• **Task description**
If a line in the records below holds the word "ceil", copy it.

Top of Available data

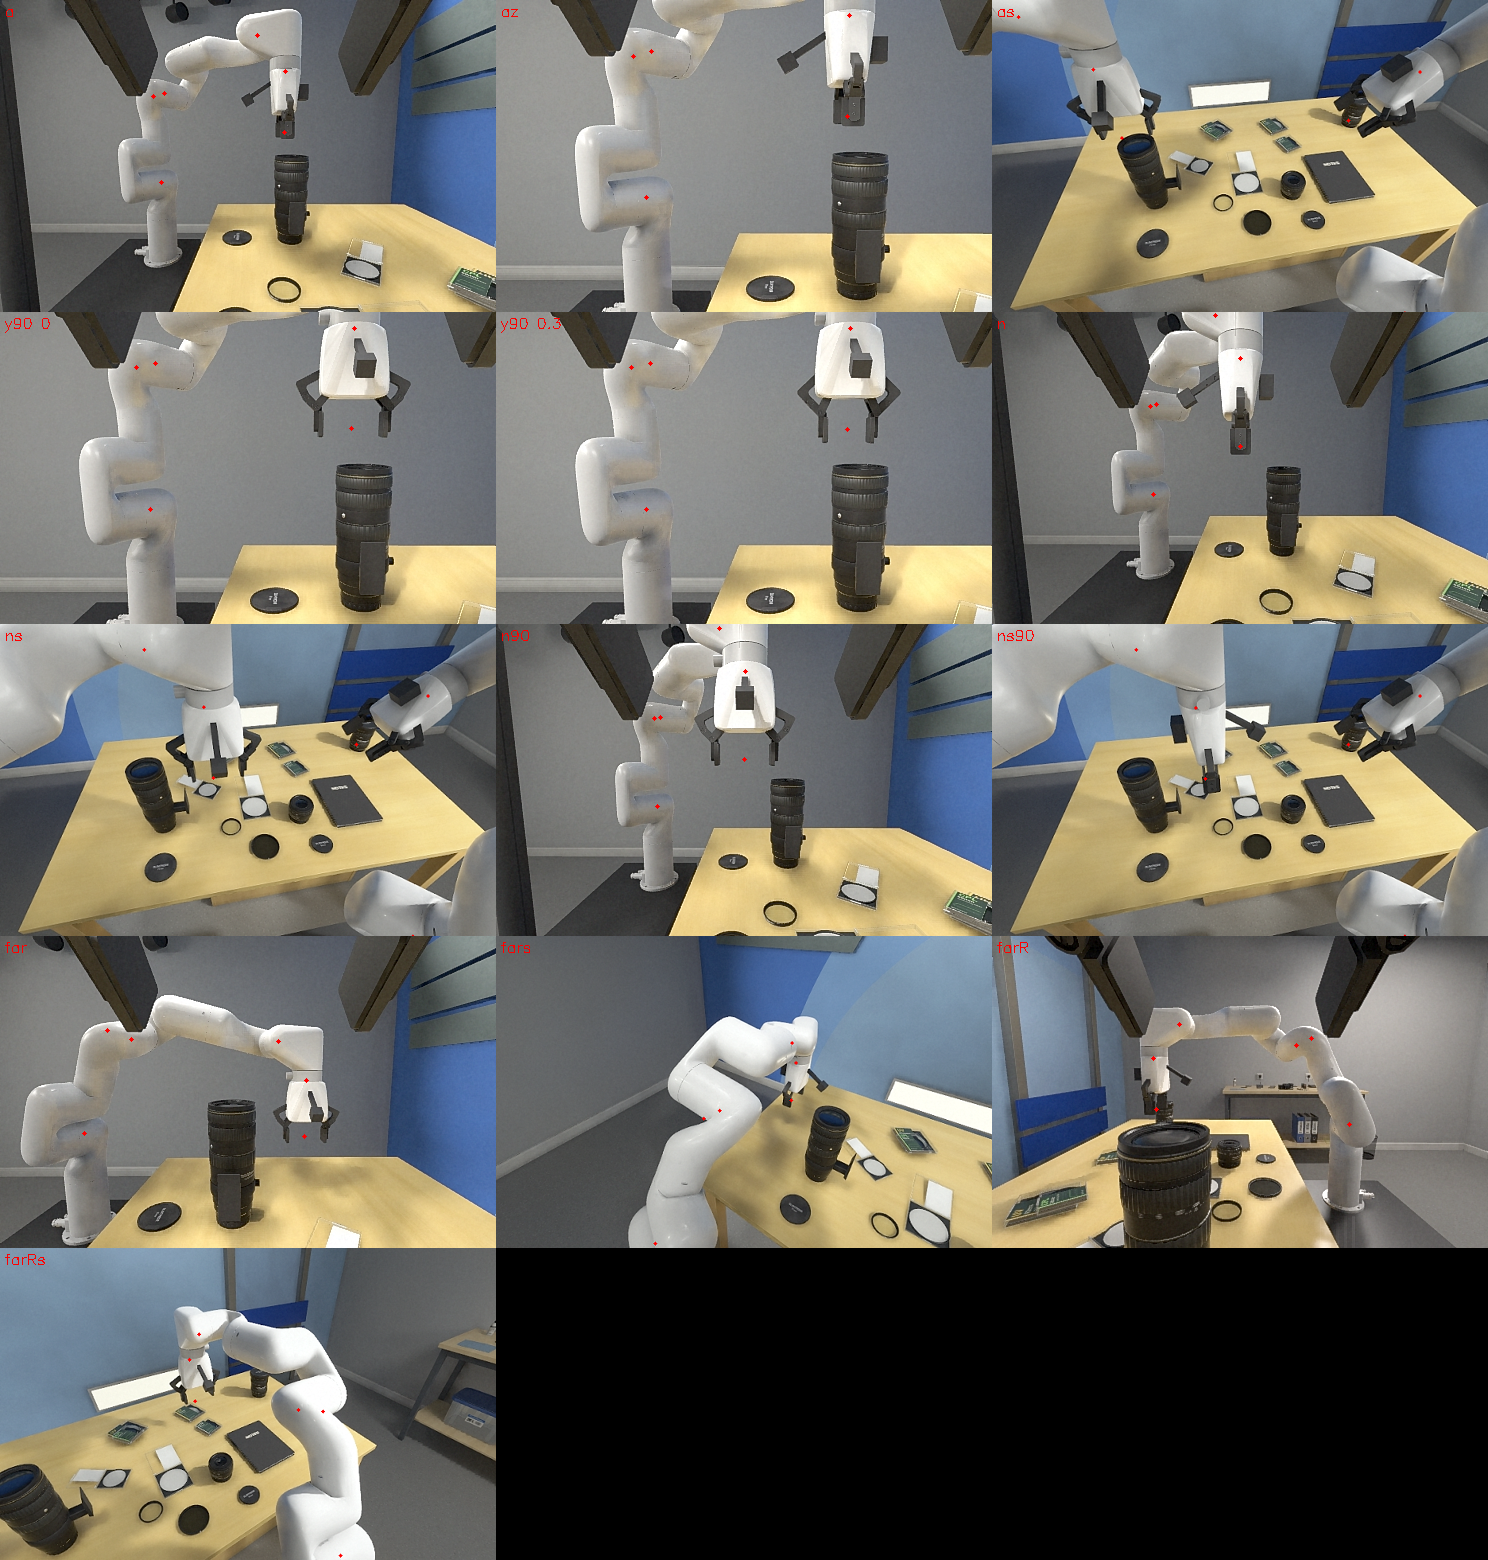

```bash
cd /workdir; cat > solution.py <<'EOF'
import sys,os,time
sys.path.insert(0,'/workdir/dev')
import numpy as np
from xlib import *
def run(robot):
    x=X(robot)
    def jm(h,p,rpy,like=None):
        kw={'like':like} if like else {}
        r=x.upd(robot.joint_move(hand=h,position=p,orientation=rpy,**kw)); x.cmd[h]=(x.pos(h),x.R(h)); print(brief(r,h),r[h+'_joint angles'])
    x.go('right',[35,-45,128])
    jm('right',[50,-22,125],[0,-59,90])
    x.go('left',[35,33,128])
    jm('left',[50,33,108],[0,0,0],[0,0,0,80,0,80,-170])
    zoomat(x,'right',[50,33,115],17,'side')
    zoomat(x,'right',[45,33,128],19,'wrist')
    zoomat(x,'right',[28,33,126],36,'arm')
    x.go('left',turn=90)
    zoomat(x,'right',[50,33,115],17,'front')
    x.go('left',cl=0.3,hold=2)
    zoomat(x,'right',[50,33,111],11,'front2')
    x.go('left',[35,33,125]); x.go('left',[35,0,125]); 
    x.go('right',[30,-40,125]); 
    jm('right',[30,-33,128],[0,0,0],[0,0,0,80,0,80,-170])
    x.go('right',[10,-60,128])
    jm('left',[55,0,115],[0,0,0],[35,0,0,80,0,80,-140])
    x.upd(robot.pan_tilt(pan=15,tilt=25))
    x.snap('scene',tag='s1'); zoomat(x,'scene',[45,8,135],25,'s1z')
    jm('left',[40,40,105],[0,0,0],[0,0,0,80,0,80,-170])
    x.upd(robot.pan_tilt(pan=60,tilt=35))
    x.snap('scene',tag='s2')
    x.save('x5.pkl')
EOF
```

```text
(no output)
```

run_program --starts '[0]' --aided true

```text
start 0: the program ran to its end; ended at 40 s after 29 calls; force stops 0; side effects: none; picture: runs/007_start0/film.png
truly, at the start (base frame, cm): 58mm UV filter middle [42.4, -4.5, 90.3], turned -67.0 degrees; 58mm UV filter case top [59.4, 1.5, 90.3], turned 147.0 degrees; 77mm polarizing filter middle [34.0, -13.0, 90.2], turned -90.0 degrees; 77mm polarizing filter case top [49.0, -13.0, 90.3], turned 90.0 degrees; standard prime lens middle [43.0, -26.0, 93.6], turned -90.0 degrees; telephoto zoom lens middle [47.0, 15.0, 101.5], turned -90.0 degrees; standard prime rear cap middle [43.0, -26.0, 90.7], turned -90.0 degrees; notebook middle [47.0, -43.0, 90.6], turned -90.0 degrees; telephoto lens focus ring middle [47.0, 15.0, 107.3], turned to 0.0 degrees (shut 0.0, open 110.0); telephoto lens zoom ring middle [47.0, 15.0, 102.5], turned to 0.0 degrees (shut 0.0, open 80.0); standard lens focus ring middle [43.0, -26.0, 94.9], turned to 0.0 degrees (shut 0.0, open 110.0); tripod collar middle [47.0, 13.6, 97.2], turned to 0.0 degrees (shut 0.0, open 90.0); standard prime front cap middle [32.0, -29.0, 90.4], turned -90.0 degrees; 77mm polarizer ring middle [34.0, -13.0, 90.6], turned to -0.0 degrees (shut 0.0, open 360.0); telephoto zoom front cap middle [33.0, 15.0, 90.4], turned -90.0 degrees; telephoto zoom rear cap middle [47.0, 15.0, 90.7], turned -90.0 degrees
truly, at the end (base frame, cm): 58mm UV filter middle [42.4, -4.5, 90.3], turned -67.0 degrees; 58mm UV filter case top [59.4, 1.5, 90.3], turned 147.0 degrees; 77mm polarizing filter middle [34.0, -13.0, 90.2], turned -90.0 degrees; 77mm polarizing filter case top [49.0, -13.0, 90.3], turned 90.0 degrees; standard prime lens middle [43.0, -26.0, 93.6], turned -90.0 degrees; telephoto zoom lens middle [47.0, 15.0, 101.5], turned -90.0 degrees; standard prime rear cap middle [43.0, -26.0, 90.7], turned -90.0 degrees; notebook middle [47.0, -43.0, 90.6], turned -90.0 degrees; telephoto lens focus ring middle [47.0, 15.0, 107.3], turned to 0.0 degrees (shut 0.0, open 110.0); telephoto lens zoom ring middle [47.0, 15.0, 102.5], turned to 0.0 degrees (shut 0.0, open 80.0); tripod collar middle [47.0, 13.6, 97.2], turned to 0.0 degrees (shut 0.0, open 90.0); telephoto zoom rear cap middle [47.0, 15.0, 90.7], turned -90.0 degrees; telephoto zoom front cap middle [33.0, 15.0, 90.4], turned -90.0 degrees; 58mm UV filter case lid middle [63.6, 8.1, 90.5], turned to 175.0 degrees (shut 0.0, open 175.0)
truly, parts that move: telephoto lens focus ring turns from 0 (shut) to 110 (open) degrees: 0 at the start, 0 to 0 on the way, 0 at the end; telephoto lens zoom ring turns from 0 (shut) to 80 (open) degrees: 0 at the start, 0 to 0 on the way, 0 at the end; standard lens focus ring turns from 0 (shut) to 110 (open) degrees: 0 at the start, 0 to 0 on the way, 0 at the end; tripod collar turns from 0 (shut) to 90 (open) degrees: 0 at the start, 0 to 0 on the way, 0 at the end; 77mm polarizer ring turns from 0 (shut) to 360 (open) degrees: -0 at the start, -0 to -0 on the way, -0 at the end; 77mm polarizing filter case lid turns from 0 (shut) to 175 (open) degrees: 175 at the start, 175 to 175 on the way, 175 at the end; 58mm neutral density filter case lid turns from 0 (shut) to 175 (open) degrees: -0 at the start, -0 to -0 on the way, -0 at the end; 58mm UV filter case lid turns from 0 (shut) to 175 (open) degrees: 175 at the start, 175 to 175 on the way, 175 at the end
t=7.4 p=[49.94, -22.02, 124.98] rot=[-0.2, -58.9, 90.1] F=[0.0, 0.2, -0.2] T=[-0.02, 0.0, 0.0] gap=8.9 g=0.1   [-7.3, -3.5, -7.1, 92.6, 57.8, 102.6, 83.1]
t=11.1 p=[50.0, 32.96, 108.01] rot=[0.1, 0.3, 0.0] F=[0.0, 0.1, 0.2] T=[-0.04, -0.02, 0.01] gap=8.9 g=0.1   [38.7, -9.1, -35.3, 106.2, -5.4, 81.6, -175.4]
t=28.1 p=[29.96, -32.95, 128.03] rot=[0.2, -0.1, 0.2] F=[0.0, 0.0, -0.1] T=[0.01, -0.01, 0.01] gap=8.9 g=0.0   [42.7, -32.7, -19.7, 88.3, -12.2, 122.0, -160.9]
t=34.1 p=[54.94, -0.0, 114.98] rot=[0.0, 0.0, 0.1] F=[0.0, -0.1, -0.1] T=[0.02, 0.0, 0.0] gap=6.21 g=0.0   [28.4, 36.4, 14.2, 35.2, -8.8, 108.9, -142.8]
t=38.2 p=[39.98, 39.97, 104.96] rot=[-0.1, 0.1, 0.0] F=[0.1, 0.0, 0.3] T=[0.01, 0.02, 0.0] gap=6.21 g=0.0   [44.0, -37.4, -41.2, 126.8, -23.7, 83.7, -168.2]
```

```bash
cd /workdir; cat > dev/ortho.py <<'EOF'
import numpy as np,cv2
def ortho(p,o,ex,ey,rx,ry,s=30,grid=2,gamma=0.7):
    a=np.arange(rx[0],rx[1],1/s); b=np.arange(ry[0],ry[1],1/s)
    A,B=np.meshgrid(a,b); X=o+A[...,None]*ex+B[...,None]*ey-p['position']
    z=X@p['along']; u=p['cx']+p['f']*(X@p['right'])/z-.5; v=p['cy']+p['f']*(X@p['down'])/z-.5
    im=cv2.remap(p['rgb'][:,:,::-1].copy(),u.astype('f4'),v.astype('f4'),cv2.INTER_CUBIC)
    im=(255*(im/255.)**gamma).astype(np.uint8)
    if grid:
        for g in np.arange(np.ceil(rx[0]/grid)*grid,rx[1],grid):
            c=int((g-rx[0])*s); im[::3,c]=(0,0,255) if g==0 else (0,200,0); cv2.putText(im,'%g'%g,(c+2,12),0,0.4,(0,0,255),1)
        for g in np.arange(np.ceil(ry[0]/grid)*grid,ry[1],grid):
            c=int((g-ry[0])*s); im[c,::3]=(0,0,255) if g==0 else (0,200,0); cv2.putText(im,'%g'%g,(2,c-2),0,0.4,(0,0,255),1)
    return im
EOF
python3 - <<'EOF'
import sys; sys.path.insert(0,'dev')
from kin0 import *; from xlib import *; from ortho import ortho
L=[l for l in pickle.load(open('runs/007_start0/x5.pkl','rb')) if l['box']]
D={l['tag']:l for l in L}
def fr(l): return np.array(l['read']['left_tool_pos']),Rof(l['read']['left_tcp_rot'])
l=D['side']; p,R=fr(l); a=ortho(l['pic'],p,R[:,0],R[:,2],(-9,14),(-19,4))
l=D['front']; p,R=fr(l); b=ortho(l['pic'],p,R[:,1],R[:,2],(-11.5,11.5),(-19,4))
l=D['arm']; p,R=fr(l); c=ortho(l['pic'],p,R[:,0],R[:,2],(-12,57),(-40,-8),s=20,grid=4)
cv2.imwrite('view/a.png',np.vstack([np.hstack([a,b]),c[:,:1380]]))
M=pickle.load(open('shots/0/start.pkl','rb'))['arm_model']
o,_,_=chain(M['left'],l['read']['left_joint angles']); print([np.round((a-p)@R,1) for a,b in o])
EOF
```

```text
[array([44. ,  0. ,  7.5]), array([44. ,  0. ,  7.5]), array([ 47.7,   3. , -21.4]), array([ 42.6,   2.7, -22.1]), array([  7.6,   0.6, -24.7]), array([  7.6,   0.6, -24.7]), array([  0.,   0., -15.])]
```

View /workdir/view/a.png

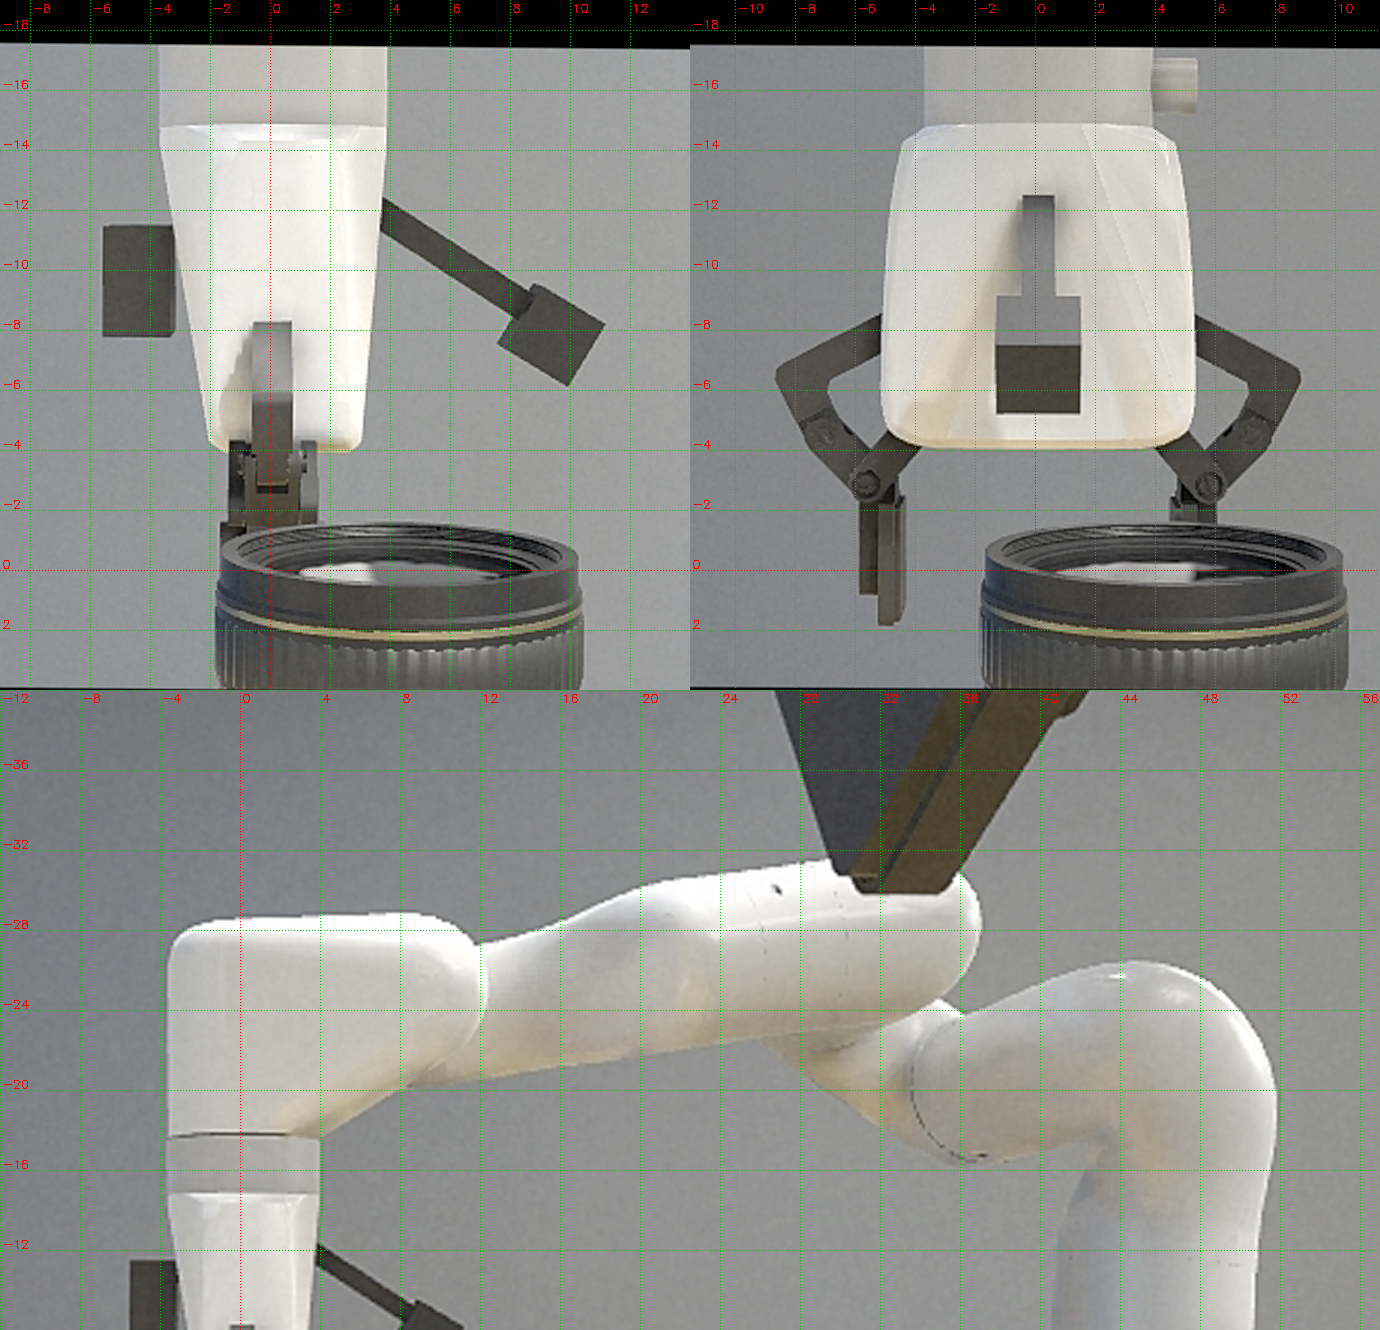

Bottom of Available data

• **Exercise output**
        for g in np.arange(np.ceil(rx[0]/grid)*grid,rx[1],grid):
        for g in np.arange(np.ceil(ry[0]/grid)*grid,ry[1],grid):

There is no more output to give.